Ainsi, la notion de l’ordre public se caractérise-t-elle par sa complexité et sa diversité, mais aussi par sa variabilité en tant que reflet des mutations sociales et idéologiques de la société.

L’ordre public tend à reculer dans les domaines qui lui étaient traditionnellement rattachés : la famille, les bonnes mœurs, les institutions. En témoigne l’arrêt d’Assemblée plénière ayant jugé que la libéralité faite à une concubine adultère n’est pas illicite. Dans le prolongement de cette jurisprudence, un contrat de courtage matrimonial par un homme marié a été validé. L’ordre public classique s’intéressant à la personne s’est quant à lui développé à travers les lois bioéthiques et la référence croissante au principe de dignité humaine. La Cour de cassation a récemment illustré sa rigueur dans ce domaine en refusant de transcrire à l’état civil français l’acte de naissance d’un enfant né à l’étranger, suite à une convention de gestation pour autrui, contraire au principe d’ordre public d’indisponibilité du corps humain. Le Conseil d’État a fait preuve de plus de flexibilité en admettant la délivrance de certificats de nationalité, démontrant ainsi l’importance du rôle du juge dans l’interprétation de l’ordre public.

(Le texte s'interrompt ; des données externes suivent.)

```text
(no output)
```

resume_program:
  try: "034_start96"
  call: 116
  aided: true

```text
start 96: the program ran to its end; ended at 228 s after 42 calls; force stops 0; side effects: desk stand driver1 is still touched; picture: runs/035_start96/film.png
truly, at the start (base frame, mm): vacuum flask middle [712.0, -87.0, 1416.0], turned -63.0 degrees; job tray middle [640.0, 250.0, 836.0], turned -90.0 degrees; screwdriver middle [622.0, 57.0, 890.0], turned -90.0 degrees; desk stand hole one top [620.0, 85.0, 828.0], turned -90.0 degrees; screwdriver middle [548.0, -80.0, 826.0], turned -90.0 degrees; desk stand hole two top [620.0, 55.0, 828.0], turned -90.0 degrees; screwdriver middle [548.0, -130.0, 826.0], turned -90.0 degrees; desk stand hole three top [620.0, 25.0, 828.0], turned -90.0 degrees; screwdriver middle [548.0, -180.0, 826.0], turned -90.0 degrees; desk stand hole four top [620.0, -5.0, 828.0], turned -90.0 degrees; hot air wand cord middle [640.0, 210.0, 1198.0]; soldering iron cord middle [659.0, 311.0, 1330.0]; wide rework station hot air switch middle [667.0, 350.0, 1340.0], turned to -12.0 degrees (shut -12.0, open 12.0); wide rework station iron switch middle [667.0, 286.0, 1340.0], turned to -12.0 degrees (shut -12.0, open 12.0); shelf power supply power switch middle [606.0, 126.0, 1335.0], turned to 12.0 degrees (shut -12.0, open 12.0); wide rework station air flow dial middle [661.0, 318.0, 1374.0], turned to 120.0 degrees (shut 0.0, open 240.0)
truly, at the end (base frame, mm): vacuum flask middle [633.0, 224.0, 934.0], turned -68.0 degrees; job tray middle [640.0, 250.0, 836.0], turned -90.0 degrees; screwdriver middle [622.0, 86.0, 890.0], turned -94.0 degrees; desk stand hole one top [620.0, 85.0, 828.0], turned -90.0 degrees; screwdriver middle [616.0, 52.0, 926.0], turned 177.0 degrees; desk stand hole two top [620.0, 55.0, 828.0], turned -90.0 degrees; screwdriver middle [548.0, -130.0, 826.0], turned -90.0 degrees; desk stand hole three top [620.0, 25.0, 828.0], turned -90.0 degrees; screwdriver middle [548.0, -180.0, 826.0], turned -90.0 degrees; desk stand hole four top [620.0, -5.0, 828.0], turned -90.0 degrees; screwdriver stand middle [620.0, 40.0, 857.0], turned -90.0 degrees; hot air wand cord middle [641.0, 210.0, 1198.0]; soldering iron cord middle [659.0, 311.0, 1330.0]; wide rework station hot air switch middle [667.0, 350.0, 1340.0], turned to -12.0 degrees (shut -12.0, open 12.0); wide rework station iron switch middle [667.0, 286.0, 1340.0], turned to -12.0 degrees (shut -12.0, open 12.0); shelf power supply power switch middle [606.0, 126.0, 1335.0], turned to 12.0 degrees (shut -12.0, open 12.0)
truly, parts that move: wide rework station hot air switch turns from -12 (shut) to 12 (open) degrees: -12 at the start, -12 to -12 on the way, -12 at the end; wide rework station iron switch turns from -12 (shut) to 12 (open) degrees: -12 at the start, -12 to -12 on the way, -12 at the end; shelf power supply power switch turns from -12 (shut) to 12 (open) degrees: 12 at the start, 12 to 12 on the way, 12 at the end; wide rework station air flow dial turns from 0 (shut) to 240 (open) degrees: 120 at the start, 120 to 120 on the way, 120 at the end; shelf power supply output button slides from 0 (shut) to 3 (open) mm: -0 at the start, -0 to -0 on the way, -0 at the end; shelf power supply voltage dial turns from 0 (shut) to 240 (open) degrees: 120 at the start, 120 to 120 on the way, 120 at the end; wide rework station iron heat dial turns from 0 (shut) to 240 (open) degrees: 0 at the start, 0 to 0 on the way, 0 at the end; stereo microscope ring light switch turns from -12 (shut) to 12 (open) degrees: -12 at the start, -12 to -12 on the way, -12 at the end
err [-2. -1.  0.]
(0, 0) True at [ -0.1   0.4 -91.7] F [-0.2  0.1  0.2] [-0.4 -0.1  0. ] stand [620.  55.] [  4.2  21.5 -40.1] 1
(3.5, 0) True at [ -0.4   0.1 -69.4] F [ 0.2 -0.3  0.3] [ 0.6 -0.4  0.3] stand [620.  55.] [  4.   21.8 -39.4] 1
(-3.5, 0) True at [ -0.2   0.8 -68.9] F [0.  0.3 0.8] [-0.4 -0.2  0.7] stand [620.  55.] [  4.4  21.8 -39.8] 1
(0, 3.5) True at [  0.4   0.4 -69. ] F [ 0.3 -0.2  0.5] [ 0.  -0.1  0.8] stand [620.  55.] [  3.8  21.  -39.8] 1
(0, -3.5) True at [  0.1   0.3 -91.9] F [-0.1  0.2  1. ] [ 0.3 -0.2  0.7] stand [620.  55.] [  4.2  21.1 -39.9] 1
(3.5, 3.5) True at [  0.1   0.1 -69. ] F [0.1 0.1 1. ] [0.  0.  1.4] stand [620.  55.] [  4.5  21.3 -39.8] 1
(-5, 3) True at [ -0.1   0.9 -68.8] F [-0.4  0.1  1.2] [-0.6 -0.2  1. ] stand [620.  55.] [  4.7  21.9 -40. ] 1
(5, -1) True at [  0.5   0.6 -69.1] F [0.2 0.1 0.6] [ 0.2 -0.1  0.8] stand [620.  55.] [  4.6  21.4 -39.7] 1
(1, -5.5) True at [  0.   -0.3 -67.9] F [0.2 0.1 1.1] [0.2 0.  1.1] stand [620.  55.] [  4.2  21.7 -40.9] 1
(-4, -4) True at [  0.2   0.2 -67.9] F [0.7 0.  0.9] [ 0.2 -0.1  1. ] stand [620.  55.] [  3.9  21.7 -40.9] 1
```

Mais l’évolution la plus marquante réside sans doute dans le déplacement du curseur en faveur d’un ordre public économique et social, érigé en vue de défendre la partie la plus faible. L’ordre public économique de direction s’est ainsi focalisé sur les abus constitutifs de pratiques restrictives de concurrence, comme la soumission d’un « partenaire commercial à des obligations créant un déséquilibre significatif dans les droits et obligations de parties », et l’article L.442-6 du Code de commerce qui les interdit, et qui a connu un véritable succès au regard du grand nombre de contentieux et de sanctions prononcées. L’ordre public économique de protection quant à lui ne cesse de s’étendre afin d’encadrer au mieux la puissance économique de la partie forte. Il a commandé la mise en place de nombreuses règles impératives visant à équilibrer les contrats, comme en droit des baux commerciaux ou en droit de la consommation. La loi Hamon du 17 mars 2014 illustre ce mouvement de renforcement de l’ordre public économique de protection, notamment par l’obligation faite au juge de relever d’office le caractère abusif d’une clause ou l’émergence de nouvelles règles impératives comme l’obligation pré-contractuelle d’information. L’instauration d’une action de groupe en faveur des associations de consommateurs et la création d’amendes administratives ne manqueront pas de participer à cette tendance juridique actuelle vers plus de protection sociale.